Перед огненным лицом Октября растерялись значительные слои интеллигенции, не в силах понять, что же именно новое несет в жизнь рабочий класс, и отшатнулись от революции. Однако все лучшее, что было в нашей интеллигенции, — в литературе в частности, — пошло с революцией. Хорошо тогда (в январе 1918 года) сказал Александр Блок: «Дело художника, обязанность художника видеть то, что задумано, слушать ту музыку, которой гремит разорванный ветром воздух».
А было задумано:
«Переделать все. Устроить так, чтобы все стало новым, чтобы лживая, грязная, скучная, безобразная наша жизнь стала справедливой, чистой, веселой и прекрасной жизнью».
Это настроение всеочищающей революционной метели, ворвавшейся в лживую и угрюмую жизнь, и вложил Блок в поэму «Двенадцать». В ней, однако, больше — от поэтического устремления, чем от исторического понимания.
Вместе с Октябрем ворвался в литературу образ народа. Он пришел, как нечто слитное, массово целое, в котором неразличимы личности. Личность тогда казалась неотделимой от буржуазного индивидуализма и отрицалась вместе с ним. Таков этот человек-масса в «150 000 000» Маяковского, в повести «Падение Даира» Малышкина и отчасти в «Железном потоке» Серафимовича.

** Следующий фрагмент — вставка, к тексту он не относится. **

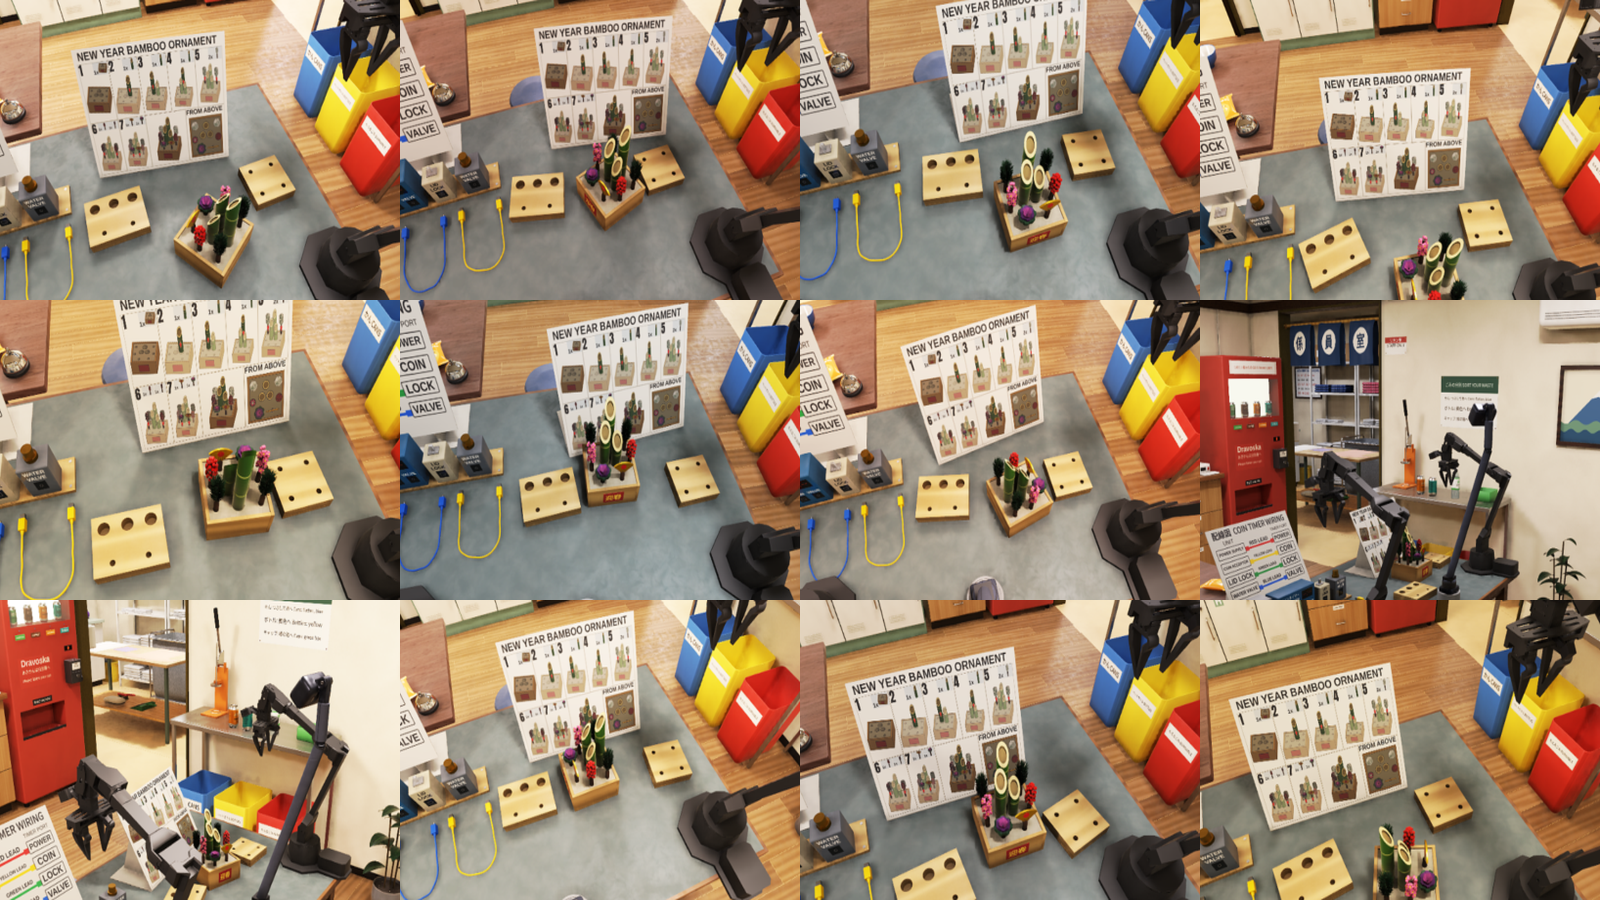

Момент отрицания всего прошлого литературного наследия, заклеймения его дворянским и буржуазным индивидуализмом и классово-враждебной литературой принимал в те ранние годы уродливые формы. В литературу Октября пришли люди из буржуазной среды, и разночинная интеллигенция, и молодежь прямо с полей гражданской войны, с фабрик и заводов, селькоры, сельские учителя и другие. Была и значительная группа людей, которые противоречиво совмещали с публицистической революционной страстностью враждебные революции настроения.
Это отрицание литературного наследия сильнее всего выявилось в Пролеткульте, а затем в РАППе. Проявилось стремление противопоставлять пролетарскую культуру всей культуре человечества, и отсюда — тенденция вбивать осиновые колы и жечь музеи. Это была цеховщина и махаевщина, немало наделавшая бед в нашей литературе, немало искривившая писательских биографий.
Все премудрости пролеткультовских и рапповских «теоретиков» не шли дальше сортировки произведений и самих писателей на черных и белых, на буржуазных, которых надо изничтожать всеми способами, и на пролетарских, которых нужно прославлять. Многое тут было от невежества, от старого русского нигилизма, но была тут и прямая работа фашистских агентов, пролезших в литературу. Они подменяли пафос революционной переделки мира крикливой и угрожающей демагогией.
Но сила литературного движения революции была в том, что оно жило одним биением сердца с народными массами, и в том, что в своих основных линиях оно направлялось партией и лично Лениным и Сталиным. Советская литература в своем художественном развитии от человека-массы пришла через четверть века к индивидуальному человеку, представителю воюющего народа, от пафоса космополитизма, а порою и псевдоинтернационализма — пришла к Родине, как к одной из самых глубоких и поэтических своих тем.
В центре литературной жизни двадцатых годов стоит Маяковский. Он вошел в литературу после 1912 года на гребне подъема рабочего движения в России и отразил в своем творчестве именно это нарастание революции. Вначале его революционный протест ограничивался рамками эстетической борьбы кружка футуристов. Октябрь дал подлинный размах его творчеству. Именно в борьбе за социализм он вырос в народного поэта-трибуна, которому «улицы — наши кисти, площади — наши палитры». То, чего не дано было сказать рванувшемуся к революции Блоку — сказал Маяковский: мощными ударами переделать, перестроить лживый, обезображенный мир. Никто, как Маяковский, так не выразил душу революции.